November 19, 2008 10:53 ET

Agnico-Eagle Announces US$252 Million Private Placement

TORONTO, ONTARIO--(Marketwire - Nov. 19, 2008) -

NOT FOR DISTRIBUTION TO U.S. NEWS SERVICES OR DISSEMINATION IN THE UNITED STATES

Agnico-Eagle Mines Limited ("Agnico-Eagle" or the "Company") (TSX:AEM)(NYSE:AEM) announced today that it has entered into an agreement with a syndicate of underwriters led by Macquarie Capital Markets Canada Ltd. under which it will underwrite a private placement of 8 million units of Agnico-Eagle at a price of US$31.50 per unit. Each unit will consist of one common share of Agnico-Eagle and one-half of one common share purchase warrant. Each whole warrant will entitle the holder to purchase one common share of the Company, at a price of US$47.25 per share, at any time during the five-year term of the warrant.

Agnico-Eagle has also granted to the underwriters an underwriters' option, exercisable at any time up to 24 hours prior to closing, to purchase up to an additional 1.2 million units at closing, at a price of US$31.50 per unit.

As part of the private placement, and conditional upon settlement of definitive documentation, one of Canada's largest pension funds has agreed to purchase at least 4 million units and has agreed to purchase any additional units not allocated to other buyers.

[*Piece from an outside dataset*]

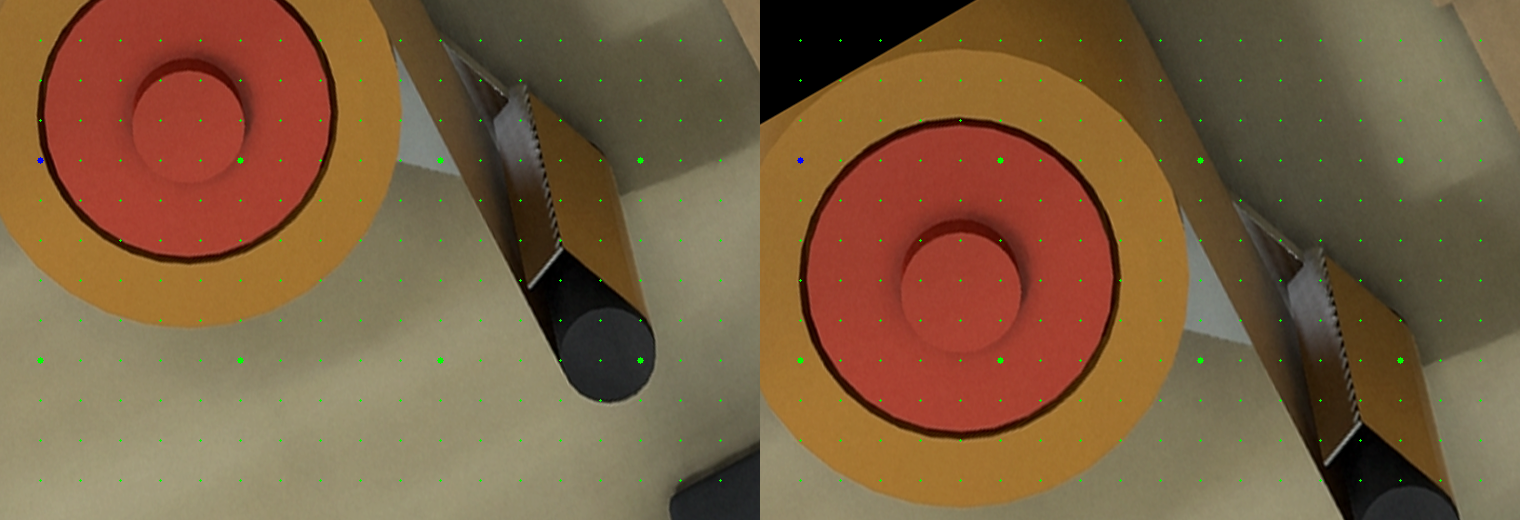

As consideration for this commitment, Agnico-Eagle has agreed to issue to the pension fund, warrants entitling the holder to purchase 4 million common shares of the Company, at a price per share equal to the lesser of US$47.25 and 150% of the volume-weighted average trading price of the common shares on the New York Stock Exchange during the period from November 19, 2008 to the trading day immediately preceding the closing of the private placement. These warrants will be exercisable at any time during their five-year term. The pension fund's obligations will be terminable in certain events, including in the event of a material adverse change affecting the Company.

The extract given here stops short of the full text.